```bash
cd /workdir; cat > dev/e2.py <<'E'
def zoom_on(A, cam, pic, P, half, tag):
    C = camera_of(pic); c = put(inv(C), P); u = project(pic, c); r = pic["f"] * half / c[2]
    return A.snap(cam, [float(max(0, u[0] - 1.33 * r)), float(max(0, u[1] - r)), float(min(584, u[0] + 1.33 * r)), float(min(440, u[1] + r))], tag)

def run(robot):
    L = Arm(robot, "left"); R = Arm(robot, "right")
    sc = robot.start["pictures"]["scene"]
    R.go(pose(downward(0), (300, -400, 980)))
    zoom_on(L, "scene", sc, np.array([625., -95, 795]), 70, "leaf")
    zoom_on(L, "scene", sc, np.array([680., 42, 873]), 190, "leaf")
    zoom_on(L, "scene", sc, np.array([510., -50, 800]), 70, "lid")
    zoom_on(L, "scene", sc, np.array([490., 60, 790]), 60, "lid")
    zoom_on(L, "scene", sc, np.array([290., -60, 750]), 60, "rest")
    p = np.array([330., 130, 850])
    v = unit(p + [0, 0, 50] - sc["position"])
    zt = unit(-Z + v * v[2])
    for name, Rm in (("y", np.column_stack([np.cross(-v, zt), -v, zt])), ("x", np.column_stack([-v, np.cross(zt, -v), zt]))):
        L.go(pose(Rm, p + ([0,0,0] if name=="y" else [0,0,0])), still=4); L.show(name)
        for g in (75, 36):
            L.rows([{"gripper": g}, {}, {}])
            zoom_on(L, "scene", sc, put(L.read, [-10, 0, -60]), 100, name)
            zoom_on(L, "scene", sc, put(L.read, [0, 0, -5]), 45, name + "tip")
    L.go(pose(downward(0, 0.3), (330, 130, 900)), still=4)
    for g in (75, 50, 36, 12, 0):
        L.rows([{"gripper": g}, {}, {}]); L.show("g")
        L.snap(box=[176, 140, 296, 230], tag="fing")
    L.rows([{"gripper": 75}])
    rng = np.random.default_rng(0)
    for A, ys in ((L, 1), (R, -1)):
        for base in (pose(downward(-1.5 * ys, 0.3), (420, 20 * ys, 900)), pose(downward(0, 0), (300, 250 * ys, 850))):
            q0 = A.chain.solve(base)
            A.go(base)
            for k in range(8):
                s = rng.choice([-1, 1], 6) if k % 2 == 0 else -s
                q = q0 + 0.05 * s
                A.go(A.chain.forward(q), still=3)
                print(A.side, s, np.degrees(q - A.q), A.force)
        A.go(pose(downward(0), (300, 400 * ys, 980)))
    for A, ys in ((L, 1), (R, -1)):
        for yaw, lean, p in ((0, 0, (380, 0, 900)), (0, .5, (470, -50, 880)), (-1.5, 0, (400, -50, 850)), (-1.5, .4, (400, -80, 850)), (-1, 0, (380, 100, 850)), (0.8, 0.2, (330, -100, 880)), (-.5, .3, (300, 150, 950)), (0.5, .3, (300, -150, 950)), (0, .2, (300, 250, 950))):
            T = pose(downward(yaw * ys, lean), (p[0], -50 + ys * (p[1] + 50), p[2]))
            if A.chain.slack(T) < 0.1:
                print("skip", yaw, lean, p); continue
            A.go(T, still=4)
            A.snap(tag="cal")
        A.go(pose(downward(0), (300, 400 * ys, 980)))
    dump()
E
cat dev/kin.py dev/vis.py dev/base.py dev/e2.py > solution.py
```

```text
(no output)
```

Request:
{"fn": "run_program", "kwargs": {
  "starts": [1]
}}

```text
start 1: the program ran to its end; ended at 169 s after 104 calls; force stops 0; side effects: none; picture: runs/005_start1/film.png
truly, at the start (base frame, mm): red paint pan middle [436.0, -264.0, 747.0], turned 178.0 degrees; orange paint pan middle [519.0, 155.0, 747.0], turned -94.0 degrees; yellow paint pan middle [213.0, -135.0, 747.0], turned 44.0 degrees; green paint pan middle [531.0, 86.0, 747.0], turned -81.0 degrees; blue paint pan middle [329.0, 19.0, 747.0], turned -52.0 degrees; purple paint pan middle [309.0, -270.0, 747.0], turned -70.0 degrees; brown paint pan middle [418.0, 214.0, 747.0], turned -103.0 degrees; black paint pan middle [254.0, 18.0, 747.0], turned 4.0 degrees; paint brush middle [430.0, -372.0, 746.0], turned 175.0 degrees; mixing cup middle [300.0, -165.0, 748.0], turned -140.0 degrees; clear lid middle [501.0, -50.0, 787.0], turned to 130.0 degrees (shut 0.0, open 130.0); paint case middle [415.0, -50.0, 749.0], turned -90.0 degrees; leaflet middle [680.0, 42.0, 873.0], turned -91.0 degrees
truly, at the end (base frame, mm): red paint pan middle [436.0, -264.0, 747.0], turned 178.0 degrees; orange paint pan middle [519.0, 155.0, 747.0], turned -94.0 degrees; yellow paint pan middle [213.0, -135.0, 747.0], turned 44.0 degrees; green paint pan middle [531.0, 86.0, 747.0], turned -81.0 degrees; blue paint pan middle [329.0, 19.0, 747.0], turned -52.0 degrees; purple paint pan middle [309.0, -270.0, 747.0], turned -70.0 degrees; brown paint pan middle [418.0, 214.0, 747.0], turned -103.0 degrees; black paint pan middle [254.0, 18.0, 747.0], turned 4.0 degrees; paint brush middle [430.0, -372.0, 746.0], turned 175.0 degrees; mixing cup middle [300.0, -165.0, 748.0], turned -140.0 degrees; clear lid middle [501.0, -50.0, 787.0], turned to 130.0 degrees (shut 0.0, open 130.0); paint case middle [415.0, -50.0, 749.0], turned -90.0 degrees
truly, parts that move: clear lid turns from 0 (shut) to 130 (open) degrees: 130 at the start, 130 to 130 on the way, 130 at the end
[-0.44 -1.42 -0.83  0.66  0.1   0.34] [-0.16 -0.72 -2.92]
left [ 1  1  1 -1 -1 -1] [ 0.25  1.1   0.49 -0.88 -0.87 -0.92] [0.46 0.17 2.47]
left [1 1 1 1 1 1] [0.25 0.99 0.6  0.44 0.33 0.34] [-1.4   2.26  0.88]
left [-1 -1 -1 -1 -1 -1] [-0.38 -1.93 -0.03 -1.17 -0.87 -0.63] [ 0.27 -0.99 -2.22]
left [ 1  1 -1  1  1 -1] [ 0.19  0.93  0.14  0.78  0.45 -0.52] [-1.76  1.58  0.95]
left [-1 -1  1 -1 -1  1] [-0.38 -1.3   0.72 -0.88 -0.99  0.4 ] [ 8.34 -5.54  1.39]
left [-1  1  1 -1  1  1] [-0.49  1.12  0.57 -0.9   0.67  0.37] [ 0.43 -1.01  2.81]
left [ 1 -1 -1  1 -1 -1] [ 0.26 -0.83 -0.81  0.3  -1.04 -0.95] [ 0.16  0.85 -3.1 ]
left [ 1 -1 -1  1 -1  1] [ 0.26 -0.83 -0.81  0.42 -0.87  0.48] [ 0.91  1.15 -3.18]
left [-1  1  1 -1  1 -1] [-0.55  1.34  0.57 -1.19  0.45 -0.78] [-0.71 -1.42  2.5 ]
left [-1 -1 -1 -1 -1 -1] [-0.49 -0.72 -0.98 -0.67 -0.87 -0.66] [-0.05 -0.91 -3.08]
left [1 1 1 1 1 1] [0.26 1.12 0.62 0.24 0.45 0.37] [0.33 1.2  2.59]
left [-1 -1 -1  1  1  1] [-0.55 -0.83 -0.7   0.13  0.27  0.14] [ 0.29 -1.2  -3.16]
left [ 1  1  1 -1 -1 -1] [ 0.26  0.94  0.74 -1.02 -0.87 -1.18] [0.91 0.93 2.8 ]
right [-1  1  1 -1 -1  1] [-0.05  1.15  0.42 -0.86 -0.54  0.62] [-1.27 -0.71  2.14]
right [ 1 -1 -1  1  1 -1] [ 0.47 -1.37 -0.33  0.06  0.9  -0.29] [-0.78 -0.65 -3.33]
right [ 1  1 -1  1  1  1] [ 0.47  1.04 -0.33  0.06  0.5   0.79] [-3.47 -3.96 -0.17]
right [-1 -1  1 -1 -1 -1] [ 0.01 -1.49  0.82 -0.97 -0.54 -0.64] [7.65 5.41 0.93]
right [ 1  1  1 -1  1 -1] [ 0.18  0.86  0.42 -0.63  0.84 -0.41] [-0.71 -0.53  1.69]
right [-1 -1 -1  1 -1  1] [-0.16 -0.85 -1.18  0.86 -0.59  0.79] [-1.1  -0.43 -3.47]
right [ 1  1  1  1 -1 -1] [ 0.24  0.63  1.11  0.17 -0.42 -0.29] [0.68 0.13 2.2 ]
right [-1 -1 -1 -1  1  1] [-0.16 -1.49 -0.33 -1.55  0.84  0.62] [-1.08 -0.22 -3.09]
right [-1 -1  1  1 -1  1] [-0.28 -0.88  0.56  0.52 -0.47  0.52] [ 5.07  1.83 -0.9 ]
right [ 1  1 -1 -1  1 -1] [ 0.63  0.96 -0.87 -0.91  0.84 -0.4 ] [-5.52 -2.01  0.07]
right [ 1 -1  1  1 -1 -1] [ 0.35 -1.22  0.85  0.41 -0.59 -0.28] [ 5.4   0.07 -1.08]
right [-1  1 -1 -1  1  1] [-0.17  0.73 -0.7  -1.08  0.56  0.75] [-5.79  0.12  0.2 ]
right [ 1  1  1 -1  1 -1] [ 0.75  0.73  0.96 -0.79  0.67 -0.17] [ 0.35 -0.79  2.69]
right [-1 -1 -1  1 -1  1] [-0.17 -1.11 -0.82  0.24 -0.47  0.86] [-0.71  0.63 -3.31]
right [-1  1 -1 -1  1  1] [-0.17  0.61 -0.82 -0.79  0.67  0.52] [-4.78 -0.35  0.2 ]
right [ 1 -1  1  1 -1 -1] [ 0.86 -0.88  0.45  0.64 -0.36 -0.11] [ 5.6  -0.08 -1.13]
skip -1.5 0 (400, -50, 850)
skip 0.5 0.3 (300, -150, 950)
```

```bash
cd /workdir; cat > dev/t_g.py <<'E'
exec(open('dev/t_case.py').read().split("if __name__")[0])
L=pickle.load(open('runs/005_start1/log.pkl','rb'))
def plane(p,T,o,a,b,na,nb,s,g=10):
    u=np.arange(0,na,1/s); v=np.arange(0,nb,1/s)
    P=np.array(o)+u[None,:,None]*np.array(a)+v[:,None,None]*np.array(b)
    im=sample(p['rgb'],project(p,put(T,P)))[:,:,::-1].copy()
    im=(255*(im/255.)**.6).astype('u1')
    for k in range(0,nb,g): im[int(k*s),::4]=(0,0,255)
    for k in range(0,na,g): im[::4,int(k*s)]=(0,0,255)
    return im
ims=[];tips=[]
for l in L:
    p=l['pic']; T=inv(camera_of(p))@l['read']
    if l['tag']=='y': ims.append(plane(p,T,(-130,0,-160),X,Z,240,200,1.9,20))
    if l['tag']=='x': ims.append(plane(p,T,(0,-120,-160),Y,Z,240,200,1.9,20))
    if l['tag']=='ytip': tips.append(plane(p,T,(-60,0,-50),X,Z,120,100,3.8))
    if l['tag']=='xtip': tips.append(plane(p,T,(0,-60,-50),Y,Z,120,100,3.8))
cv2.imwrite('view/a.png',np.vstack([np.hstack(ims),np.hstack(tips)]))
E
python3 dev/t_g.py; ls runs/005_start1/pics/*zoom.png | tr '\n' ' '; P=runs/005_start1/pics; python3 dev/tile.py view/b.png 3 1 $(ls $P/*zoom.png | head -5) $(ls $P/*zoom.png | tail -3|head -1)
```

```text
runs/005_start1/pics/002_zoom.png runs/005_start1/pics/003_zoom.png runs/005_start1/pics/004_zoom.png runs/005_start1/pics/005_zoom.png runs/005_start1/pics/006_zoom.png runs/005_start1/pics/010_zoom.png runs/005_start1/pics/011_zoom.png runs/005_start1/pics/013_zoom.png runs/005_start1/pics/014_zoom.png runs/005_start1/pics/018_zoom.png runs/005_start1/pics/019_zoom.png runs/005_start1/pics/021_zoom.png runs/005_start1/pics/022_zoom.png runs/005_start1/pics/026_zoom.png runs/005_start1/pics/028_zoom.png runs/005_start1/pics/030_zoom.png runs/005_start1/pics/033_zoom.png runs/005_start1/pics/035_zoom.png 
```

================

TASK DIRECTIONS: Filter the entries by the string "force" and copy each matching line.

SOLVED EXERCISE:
                print(A.side, s, np.degrees(q - A.q), A.force)
start 1: the program ran to its end; ended at 169 s after 104 calls; force stops 0; side effects: none; picture: runs/005_start1/film.png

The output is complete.